Но она привыкла к нему. Полюбила? Насколько это возможно. Он был важен, хотя она могла забыть о нем на десятки лет. Дав своему избраннику вечную молодость и вечную жизнь, она дала ему и свободу. У него были женщины, это волновало ее и оставляло равнодушной. Ссоры пьянили, ненависть окрыляла, примирение — наполняло смыслом. Он принадлежал ей. Она могла принадлежать только себе. Спи, смертный, спи, смертный чужеземец. Все это лишь бред, который навеян тебе ароматом листьев юдзуриха, деревом, под которым нельзя засыпать, если не хочешь проснуться, изнывая от беспокойства.
* * *
Кораблик был такой крошечный, что мы лишь с трудом разыскали себе место между канатов и ящиков. Хозяин судна уже раза три выразил глубокое сожаление по поводу того, что взял нас на борт, — Хохен, как назло, застрял строго посреди палубы, мешая погрузке. Сейчас хозяин громко обсуждал нашу наглость и бессовестность с собеседником, взглянув на которого я попытался вжаться поглубже в канаты. Лишь потом сообразил, что он-то меня не узнает: рыбу его мы с Сакаямой крали, находясь под чужими личинами. Сейчас этот здоровяк, расставив ноги и упершись ладонями в бока, в свою очередь ругал перекупщиков, которых нужно повесить на крюках, тупиц, которые дерут втридорога за место на складах, а что до сборщиков налогов, то пусть бы у их матерей лопнули желчные пузыри, когда они рожали подобных негодяев!.
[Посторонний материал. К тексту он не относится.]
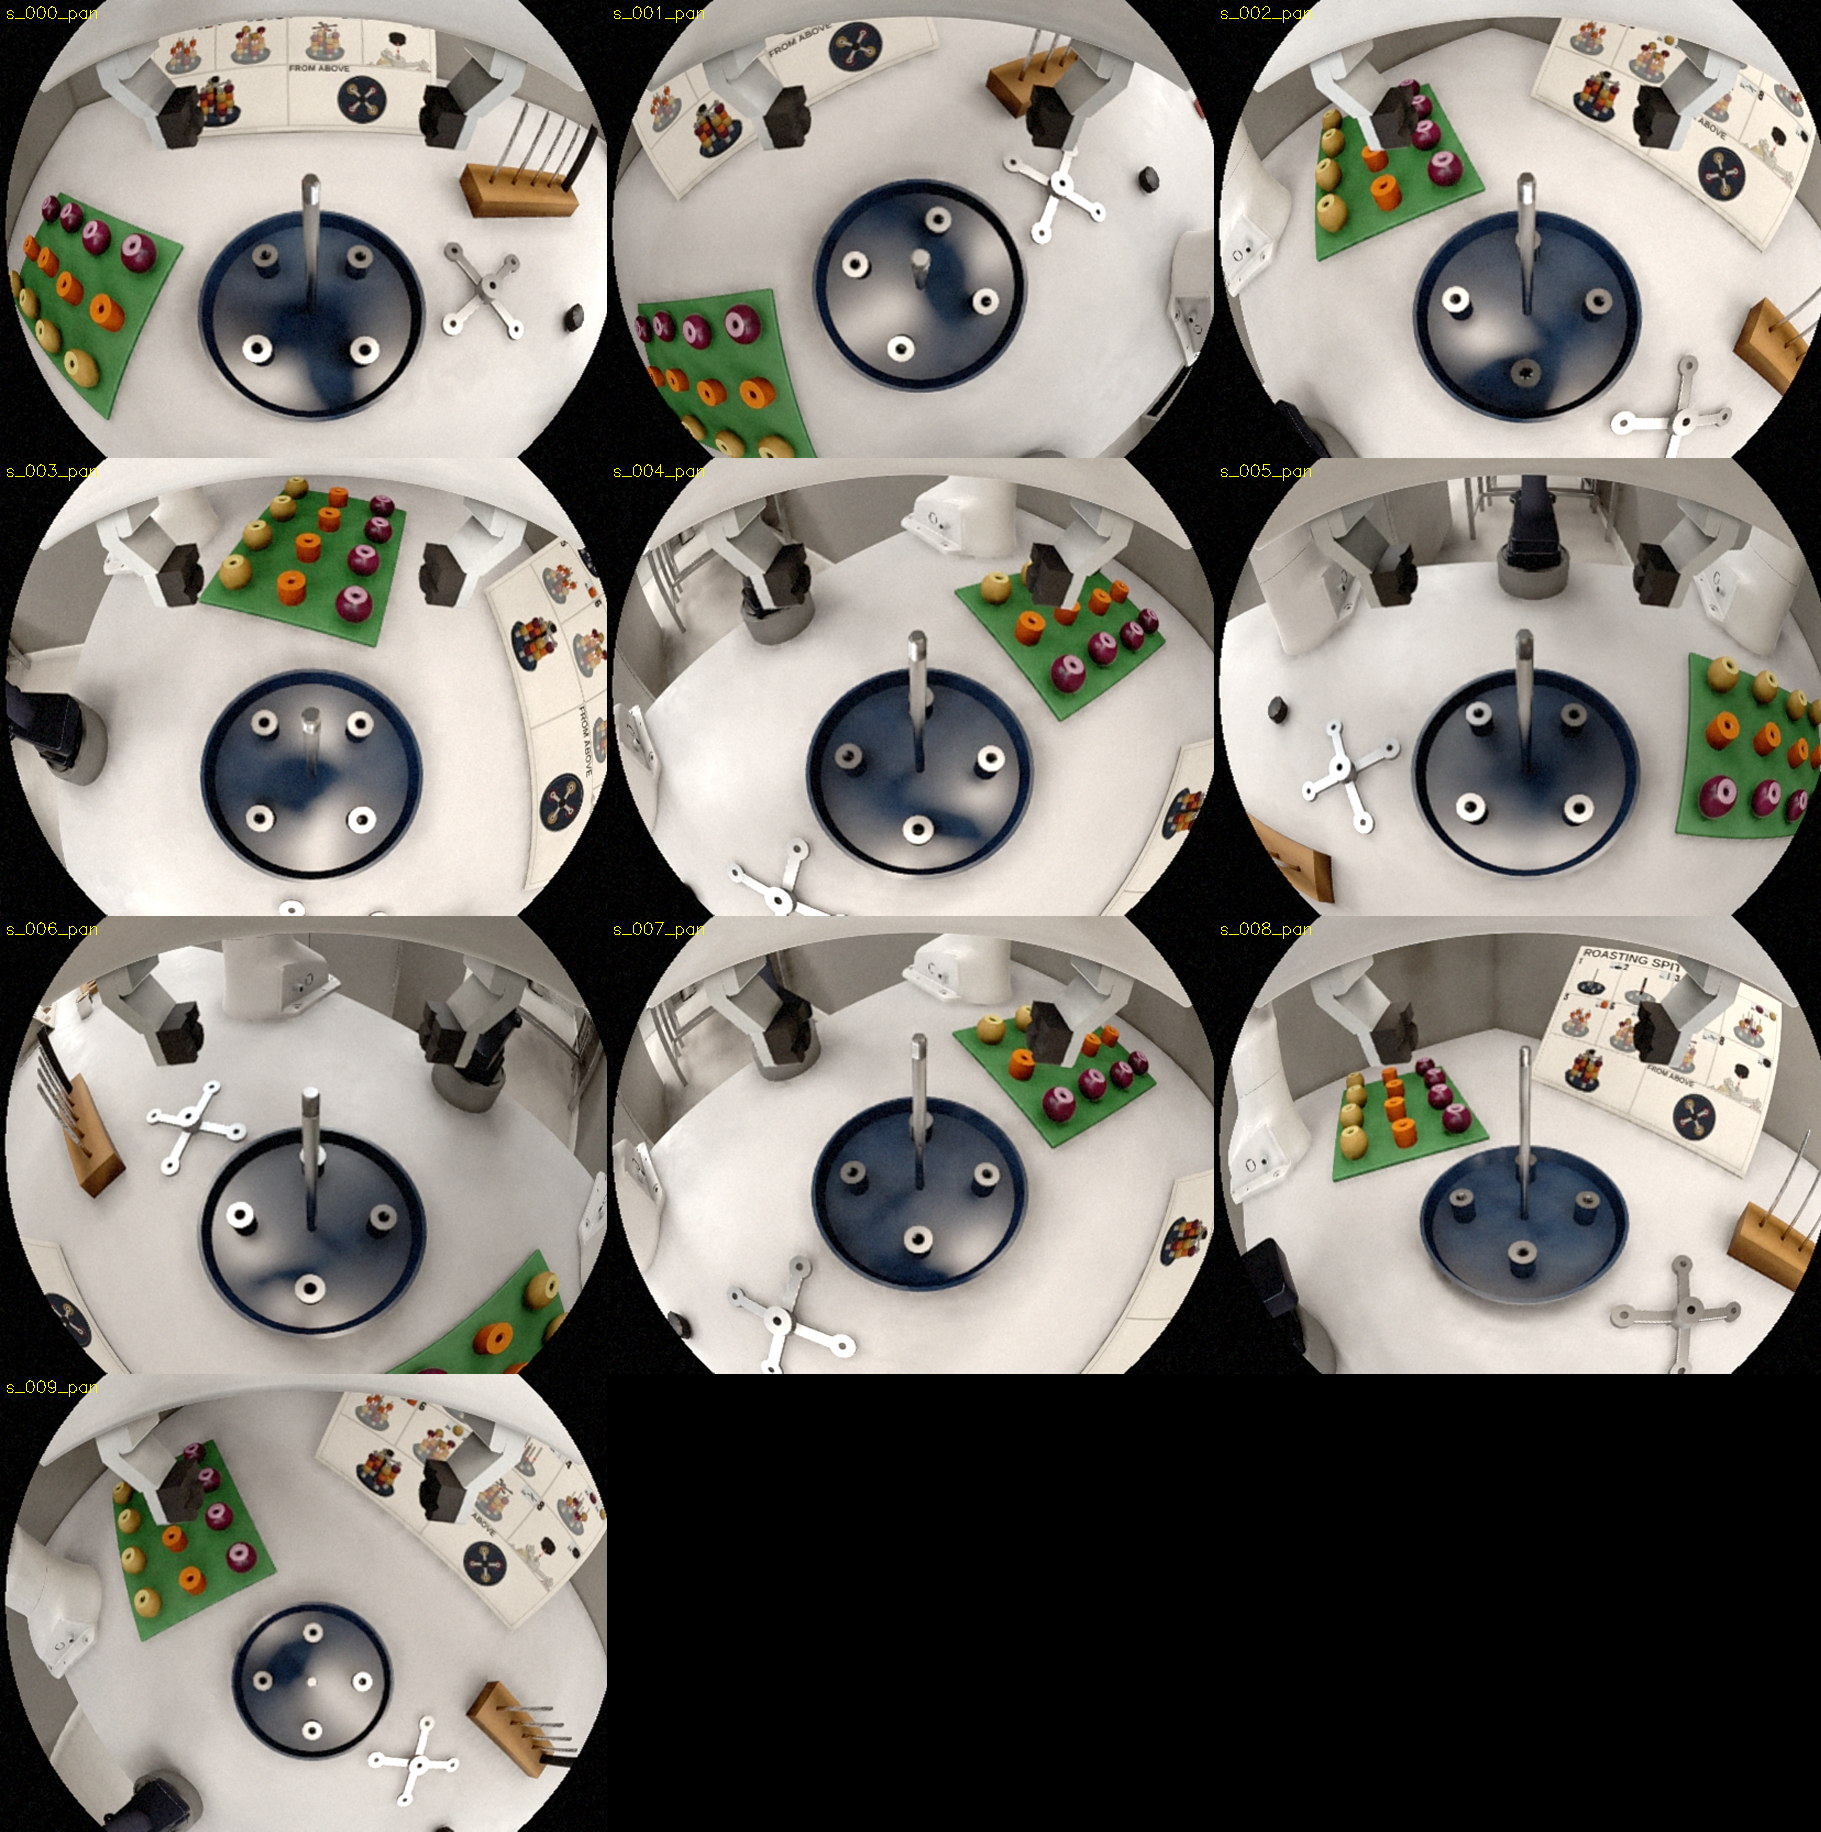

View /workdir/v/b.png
— А вы, уважаемый Лю, — сказал капитан, — совсем, я гляжу, перешли с рыбы на рис.
— Про рыбу мне даже не говорите, уважаемый Чен! Как я погорел с рыбой в Учгуре! Только наладил дело, такая бесовщина началась, что плюнул я этой рыбе на хвост. Не терплю я всех этих монашеских фокусов, насмотрелся на их прохиндейство, когда еще сам послушником в храме был. Вся их святость, уважаемый Чен, это сплошное надувательство и отвод глаз, дурят они нашего брата, а сами трескают в три горла.
Лю даже сплюнул, презрительно скривившись.
— Вы уж присмотрите, господин Чен, за мешочками моими. В Камито их сразу тамошний приказчик примет.
И потопал, раскачиваясь, по трапу.
* * *
Камито возродился совершенно. Ни следа пожаров и разграбления — все сверкает новым свежим лаком, народа на улицах ничуть не меньше, чем раньше, в лавках товара полно. Разноцветные карпы бьют полотнищами на шестах. Фонари теплым светом заливают улицы, качаясь гирляндами. Причалили мы вечером и тут же помчались к городским воротам, которые оказались уже закрытыми. Теоретически можно было как-то перелезть через стену, вот только не хотелось иметь дела с администрацией Камито по поводу нанесения этим стенам ущерба посредством проламывания их Хохеном. Решено было на последние деньги снять один на всех номер, очень маленький номер в очень дешевой гостинице, а с утра уже, должным образом настроившись, приступить к выполнению финальной части квеста.
На оставшиеся в денежном мешке пять серебра я купил всем чая, сам обошел группу игроков, почему-то пялившихся на меня с перешептываниями, уселся с обжигающей пальцы чашечкой на краю террасы, делал маленькие глотки, любовался цветными, словно плывущими по воздуху ночи фонариками и пытался затолкать поглубже глухое беспокойство, поселившееся в груди в последние дни.
— Молодой господин скучает?
Я повернулся. Женщина лет тридцати с высокой черной лакированной прической, из которой в разные стороны торчат длинные шпильки. Лица не разглядеть из-за белил в палец толщиной. Кимоно такое аккуратненькое, широкий пояс под грудью, ножки в белых носках на высокой деревянной обуви стоят косолапо. Первый раз ее вижу. Моргнул, высвечивая данные, — ох ты ж… Твою ж!..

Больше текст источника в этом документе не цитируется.